When I first heard Autre Ne Veut’s single “Play by Play” I was hooked. I listened to it on repeat all week and constantly insisted that friends listen to it. Now that the album has dropped, it just means I have ten tracks to feel the same way about.
Autre Ne Veut is the recording project of a solitary, highly ambitious Arthur Ashin, whose second full-length provides a wonderful ride through soundscapes of perfectly constructed beats, R&B dramatics, and experimental interruptions.
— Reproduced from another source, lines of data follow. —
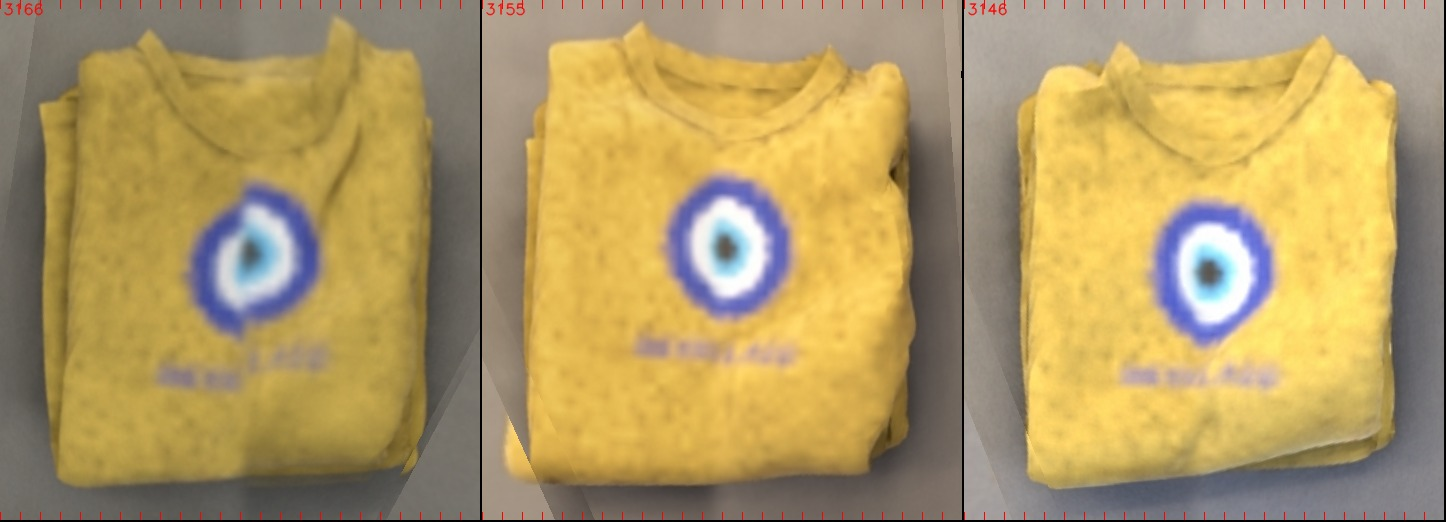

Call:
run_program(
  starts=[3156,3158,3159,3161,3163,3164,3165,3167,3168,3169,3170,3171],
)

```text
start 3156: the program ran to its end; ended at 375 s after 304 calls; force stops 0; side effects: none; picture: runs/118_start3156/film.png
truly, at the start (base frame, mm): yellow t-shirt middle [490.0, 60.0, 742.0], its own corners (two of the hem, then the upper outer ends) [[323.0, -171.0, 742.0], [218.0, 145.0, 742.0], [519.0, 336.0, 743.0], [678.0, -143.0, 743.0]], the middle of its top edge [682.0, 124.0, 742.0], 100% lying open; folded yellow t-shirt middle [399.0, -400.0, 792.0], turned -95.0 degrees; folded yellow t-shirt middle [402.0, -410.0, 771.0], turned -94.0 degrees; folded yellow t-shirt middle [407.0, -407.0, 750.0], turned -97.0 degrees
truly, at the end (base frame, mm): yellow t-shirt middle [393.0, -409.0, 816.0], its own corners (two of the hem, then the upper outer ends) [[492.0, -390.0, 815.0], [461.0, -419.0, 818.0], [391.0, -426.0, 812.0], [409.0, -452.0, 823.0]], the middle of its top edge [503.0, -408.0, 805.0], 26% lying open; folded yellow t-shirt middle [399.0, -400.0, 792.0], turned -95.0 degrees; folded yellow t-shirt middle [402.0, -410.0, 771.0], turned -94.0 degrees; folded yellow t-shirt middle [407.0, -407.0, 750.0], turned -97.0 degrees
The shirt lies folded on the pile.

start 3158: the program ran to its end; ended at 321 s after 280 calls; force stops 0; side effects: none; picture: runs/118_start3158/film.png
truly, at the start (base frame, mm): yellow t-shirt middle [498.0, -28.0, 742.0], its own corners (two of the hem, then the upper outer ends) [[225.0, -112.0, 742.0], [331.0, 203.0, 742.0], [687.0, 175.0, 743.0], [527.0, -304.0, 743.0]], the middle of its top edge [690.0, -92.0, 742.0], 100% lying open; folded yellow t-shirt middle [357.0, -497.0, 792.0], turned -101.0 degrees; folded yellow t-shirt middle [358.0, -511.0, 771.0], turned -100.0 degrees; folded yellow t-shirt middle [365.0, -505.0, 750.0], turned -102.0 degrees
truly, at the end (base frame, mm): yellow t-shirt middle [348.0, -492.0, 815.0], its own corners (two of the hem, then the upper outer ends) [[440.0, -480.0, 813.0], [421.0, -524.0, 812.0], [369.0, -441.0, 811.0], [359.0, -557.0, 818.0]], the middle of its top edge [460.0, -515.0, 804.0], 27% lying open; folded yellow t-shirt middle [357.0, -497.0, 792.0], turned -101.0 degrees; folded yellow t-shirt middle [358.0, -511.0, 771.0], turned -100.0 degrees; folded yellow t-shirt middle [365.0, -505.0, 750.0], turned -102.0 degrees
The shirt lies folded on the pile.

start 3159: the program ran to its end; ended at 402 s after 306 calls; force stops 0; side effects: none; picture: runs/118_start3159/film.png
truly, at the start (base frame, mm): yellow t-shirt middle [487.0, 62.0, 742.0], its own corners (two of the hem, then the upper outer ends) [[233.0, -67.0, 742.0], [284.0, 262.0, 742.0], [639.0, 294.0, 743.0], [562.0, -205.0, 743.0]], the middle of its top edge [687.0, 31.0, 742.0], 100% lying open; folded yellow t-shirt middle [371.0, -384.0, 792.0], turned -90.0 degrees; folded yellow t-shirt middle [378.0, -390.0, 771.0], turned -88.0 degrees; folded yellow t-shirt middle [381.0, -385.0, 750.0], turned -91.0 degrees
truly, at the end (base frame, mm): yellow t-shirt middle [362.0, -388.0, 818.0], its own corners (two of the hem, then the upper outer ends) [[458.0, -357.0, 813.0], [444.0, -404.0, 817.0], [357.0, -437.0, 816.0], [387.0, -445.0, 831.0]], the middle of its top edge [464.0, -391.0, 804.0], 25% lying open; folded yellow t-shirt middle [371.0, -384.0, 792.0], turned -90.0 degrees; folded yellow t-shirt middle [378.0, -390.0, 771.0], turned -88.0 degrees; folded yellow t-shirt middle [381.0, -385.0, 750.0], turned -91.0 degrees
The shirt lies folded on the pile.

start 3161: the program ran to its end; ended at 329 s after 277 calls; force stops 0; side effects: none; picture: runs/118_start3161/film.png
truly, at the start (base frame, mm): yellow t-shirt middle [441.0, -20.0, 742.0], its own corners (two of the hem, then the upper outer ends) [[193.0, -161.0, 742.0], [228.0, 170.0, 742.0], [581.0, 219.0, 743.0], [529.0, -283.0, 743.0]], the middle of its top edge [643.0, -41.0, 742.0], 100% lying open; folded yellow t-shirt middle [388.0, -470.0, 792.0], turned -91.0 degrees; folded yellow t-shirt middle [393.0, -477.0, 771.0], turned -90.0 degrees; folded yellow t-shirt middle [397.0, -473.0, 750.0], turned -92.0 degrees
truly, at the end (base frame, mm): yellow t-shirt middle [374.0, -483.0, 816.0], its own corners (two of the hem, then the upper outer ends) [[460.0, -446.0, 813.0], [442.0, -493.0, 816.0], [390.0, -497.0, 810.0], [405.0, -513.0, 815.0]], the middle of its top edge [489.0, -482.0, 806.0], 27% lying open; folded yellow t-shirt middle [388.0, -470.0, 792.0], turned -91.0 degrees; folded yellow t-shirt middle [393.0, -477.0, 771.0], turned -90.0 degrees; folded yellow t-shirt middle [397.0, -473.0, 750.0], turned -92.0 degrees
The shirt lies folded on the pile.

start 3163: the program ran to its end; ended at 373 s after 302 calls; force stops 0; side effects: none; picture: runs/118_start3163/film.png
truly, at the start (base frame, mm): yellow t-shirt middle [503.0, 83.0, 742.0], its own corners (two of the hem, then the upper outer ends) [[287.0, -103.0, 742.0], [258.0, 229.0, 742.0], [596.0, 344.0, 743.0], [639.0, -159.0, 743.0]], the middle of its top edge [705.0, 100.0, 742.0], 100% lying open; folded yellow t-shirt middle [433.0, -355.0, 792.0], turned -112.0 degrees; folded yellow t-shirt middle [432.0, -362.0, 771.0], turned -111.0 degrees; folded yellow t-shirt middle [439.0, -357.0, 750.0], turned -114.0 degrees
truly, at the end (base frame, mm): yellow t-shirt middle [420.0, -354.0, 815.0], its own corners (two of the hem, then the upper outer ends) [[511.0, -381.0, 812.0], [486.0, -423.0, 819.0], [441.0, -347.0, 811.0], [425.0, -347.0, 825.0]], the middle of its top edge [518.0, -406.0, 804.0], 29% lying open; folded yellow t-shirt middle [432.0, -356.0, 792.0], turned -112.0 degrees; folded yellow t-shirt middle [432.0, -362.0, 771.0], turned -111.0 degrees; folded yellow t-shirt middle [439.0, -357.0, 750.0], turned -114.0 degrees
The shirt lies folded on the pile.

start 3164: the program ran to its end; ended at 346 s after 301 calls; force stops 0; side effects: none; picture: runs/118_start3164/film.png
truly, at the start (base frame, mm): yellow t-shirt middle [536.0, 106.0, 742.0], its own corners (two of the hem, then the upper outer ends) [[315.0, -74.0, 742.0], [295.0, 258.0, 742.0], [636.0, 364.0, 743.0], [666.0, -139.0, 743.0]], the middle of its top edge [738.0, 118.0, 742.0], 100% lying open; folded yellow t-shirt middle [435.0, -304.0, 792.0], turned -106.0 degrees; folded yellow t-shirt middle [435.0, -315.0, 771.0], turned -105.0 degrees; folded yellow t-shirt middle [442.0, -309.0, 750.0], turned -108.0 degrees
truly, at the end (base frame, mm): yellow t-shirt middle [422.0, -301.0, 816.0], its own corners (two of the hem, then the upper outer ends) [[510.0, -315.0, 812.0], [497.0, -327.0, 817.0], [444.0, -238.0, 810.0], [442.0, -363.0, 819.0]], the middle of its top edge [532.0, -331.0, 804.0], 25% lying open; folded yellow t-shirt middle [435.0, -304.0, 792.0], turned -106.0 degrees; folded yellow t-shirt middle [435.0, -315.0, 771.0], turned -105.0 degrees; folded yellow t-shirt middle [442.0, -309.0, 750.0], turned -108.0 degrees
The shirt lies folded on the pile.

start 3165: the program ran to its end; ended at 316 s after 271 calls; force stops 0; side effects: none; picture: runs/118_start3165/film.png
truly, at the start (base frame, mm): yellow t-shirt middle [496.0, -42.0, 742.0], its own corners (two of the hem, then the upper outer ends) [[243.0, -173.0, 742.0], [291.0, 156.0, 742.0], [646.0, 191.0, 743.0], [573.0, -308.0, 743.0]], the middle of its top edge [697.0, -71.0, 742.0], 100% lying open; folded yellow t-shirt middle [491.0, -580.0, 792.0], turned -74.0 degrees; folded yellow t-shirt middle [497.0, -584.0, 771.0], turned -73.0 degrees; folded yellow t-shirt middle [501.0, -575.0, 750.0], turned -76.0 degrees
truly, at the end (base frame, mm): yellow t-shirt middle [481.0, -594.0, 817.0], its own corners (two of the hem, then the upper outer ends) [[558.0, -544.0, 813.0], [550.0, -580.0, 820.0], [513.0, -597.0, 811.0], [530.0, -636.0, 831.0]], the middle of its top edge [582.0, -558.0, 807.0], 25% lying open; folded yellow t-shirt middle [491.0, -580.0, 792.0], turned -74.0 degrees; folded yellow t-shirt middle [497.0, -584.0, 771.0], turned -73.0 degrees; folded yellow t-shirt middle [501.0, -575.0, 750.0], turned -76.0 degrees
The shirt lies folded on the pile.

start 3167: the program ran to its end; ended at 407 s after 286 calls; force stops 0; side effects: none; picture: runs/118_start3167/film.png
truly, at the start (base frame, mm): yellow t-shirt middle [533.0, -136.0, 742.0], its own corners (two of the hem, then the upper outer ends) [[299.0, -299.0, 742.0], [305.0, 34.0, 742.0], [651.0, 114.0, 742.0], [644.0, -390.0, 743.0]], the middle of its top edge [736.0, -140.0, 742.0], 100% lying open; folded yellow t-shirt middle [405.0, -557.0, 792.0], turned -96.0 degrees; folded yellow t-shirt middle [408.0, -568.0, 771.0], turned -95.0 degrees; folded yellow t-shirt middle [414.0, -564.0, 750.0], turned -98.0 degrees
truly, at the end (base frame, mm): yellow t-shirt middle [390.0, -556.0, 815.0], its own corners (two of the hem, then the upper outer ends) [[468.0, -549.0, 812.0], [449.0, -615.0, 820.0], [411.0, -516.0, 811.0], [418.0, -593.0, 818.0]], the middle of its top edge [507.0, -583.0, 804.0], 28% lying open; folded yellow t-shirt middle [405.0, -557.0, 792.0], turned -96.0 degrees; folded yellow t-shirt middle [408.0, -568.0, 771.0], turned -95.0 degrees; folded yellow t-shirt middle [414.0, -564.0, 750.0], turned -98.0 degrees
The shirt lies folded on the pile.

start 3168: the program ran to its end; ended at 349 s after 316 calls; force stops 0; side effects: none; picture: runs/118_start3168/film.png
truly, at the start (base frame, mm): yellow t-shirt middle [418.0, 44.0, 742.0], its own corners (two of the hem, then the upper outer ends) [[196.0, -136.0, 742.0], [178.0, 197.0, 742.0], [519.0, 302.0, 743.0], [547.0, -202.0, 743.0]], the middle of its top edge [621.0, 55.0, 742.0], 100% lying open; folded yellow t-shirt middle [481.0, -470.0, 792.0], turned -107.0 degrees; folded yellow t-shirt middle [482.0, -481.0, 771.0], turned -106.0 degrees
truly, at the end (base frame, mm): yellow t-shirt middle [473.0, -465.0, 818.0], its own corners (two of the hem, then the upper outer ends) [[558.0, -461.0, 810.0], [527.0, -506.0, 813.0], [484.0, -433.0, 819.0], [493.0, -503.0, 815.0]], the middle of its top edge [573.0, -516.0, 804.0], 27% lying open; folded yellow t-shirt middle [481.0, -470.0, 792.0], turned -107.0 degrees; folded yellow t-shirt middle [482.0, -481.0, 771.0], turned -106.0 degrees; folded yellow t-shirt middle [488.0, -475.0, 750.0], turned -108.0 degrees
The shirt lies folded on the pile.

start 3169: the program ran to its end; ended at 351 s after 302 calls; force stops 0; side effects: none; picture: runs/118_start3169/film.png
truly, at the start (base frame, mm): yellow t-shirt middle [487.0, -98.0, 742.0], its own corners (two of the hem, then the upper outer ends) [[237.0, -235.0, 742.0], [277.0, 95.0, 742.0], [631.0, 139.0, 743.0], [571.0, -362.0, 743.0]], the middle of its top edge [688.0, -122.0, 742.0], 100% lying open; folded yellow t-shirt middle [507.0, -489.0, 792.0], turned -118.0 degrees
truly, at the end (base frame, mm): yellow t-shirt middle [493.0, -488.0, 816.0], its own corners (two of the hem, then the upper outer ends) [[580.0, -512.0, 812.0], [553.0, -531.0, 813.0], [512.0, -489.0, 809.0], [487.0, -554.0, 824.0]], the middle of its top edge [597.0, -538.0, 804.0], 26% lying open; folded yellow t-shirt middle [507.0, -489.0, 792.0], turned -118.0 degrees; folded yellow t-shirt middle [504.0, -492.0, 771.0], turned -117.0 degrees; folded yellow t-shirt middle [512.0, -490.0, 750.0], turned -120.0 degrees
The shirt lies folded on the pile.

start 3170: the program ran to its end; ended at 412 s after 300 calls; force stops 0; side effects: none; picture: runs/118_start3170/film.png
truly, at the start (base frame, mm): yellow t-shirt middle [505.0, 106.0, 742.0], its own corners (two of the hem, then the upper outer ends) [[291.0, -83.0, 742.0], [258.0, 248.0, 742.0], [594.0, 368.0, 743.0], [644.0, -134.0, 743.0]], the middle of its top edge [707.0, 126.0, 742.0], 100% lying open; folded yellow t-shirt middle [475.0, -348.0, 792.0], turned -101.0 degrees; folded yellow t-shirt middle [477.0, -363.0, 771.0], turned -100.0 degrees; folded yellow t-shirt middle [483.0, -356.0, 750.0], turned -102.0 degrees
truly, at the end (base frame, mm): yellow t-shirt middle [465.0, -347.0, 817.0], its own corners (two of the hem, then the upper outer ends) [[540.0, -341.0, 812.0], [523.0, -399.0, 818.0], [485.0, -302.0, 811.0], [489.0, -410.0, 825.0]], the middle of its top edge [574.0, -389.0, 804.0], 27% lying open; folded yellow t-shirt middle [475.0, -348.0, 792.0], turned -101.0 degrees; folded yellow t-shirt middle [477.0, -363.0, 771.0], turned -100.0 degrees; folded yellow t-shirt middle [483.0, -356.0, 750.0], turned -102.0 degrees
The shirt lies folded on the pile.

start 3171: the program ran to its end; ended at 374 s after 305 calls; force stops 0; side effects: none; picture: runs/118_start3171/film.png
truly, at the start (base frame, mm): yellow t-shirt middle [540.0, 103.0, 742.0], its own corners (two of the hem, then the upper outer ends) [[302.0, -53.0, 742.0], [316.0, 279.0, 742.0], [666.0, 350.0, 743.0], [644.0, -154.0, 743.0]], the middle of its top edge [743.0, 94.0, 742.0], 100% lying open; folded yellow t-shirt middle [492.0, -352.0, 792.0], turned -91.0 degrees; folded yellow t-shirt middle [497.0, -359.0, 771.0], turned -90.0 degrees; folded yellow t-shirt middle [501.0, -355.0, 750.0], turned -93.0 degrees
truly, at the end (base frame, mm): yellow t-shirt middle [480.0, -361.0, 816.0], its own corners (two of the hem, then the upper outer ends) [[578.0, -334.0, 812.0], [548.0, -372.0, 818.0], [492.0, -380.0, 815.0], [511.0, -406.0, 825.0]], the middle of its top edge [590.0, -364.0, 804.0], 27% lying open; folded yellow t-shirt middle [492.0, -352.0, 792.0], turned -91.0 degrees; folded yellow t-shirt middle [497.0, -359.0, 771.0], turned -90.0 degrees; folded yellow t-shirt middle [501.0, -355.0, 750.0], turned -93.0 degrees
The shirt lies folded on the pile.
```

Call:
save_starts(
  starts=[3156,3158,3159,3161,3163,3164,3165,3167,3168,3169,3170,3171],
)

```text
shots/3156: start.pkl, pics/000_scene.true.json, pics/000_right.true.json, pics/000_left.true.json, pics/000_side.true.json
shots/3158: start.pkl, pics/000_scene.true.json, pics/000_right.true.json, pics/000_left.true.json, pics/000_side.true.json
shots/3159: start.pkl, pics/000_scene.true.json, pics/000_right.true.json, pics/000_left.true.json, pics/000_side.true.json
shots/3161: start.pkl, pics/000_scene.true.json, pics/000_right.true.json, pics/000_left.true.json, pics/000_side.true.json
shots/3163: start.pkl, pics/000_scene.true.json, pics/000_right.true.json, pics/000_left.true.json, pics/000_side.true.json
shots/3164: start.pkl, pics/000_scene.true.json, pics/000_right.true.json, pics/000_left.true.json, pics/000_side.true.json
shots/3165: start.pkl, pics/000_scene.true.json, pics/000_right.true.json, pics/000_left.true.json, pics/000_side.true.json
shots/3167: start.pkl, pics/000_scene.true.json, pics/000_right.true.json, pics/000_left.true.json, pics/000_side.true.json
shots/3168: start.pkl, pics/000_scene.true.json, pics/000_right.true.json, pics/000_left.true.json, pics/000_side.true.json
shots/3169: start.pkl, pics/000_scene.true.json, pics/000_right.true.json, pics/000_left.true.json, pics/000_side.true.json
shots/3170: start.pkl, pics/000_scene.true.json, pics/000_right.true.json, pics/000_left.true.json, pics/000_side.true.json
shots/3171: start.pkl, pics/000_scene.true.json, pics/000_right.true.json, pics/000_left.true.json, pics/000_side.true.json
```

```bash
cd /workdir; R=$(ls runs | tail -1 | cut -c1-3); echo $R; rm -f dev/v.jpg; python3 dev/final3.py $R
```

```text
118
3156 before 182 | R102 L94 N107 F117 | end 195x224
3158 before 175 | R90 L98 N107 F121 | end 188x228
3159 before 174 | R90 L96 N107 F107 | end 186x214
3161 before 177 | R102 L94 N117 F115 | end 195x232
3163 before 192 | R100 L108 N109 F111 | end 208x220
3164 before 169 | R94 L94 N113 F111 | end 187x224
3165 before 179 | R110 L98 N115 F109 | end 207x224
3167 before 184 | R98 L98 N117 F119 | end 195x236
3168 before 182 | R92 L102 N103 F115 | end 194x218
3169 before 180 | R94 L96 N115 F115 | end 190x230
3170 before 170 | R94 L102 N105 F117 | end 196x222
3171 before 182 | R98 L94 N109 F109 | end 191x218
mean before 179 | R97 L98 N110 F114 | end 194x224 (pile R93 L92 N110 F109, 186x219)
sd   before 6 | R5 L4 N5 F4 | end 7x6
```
Autre Ne Veut’s information on Facebook reads a simple three word phrase: “Prince of Falsehoods.” An extremely apt descriptor, but Ashin is only false in the sense that he isn’t, of course, actually the famed R&B-pop musician; musically Anxiety triumphs and is as true as one could hope.
The album’s most immediately convincing tracks are right up front in its two singles, the aforementioned “Play by Play” and “Counting.” Epic and sprawling, they’re undeniable—sensory overload from the first moment. And although the album then branches out into tracks that work their magic in divergent ways, each remains significant and memorable. For example, staccato, machine-gun snares and claps backed by busy synths and loops on “Promises” aren’t as epic as the openers, but are no less catchy. “Ego Free Sex Free” feels more traditionally R&B and includes some background loops that make it feel like a current hip-hop radio hit. Ashin’s rougher edge and daring decisions keep the track fresh and intriguing to avoid the sterility of over-processed R&B pop. The preceding two sentences also apply to “A Lie,” the album’s first slow song, which possesses an infectious groove.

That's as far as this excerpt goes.